Момент был крайне тревожный — самый критический момент, какие знал Генри Адамс из всех, занесенных в анналы американской дипломатии; но эпизод этот принадлежит не воспитанию Генри Адамса, а истории, и каждый, кто хочет, может о нем прочитать. В части воспитания Генри Адамса он имел свою, отличную от исторической цену. То, что его отцу удалось заткнуть Пальмерстону рот, избежав публичного скандала, вполне достаточно говорило в пользу посланника, но недостаточно говорило его личному секретарю, любившему бывать в Кембридж-хаус и ломавшему себе голову над неразрешимыми противоречиями. Пальмерстон искал ссоры, это не вызывало сомнений, однако почему же в таком случае он столь покорно согласился на роль жертвы в этой ссоре? Переписка, последовавшая за нотой, велась им вяло, ко всему прочему он допустил, что посланник Соединенных Штатов ее прекратил, отказавшись получать дальнейшие сообщения иначе как через лорда Рассела.

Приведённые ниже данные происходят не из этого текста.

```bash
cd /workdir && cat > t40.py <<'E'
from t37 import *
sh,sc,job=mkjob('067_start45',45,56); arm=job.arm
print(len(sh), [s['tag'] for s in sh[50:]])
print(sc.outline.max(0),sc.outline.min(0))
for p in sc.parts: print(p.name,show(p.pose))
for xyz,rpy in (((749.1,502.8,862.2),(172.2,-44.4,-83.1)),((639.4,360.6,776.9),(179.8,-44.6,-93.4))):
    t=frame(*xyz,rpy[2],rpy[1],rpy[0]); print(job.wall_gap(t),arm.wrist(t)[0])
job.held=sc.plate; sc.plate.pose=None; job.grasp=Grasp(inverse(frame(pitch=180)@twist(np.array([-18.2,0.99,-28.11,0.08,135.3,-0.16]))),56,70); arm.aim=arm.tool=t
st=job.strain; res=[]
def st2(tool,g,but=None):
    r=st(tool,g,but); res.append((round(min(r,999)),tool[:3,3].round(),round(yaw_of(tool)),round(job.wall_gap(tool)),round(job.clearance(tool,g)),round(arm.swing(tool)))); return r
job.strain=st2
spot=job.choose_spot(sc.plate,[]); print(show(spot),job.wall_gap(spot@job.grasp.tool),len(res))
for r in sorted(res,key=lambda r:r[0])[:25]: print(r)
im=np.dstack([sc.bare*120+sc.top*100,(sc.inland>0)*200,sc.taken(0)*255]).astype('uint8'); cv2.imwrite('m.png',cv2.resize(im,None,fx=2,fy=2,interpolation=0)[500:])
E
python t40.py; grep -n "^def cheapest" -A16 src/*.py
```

Это был чрезвычайно решительный шаг, означавший разрыв не только личных, но и светских отношений и стоивший личному секретарю приглашений в Кембридж-хаус. Леди Пальмерстон прилагала все усилия, чтобы восстановить согласие; но обе дамы не нашли иных средств, кроме слез. А им, бедняжкам, приходилось иметь дело с американским посланником, загнавшим себя в угол. Не то чтобы мистер Адамс потерял самообладание — напротив, никогда в жизни он не чувствовал такого груза ответственности и не вел себя с большим спокойствием, но он не мог придумать иного хода для защиты своего правительства, не говоря уже о себе самом, как добиться вмешательства лорда Рассела. Только благодаря Расселу, полагал он, Пальмерстон пошел на попятный и замолчал. Возможно, так оно и было; в то время его сын был в этом уверен, но позднее на него напали сомнения. Пальмерстон искал ссоры, и по вполне ясным мотивам, но, когда дело было уже на мази, пошел на попятный; почему-то он все же не захотел ссориться — по крайней мере тогда. К тому же ни в то время, ни позже он не выказывал мистеру Адамсу никаких дурных чувств. И больше ссоры не искал. И хотя этому трудно поверить, держался с Адамсом как всякий хорошо воспитанный джентльмен, чувствующий себя неправым. Возможно, эта перемена и в самом деле произошла благодаря протестам лорда Рассела, но личный секретарь считал бы сей полученный в политике урок более ценным, если бы мог окончательно решить, на кого — генерала Батлера или себя самого — лорд Пальмерстон злился из-за своей непростительной в обоих случаях betise.[278]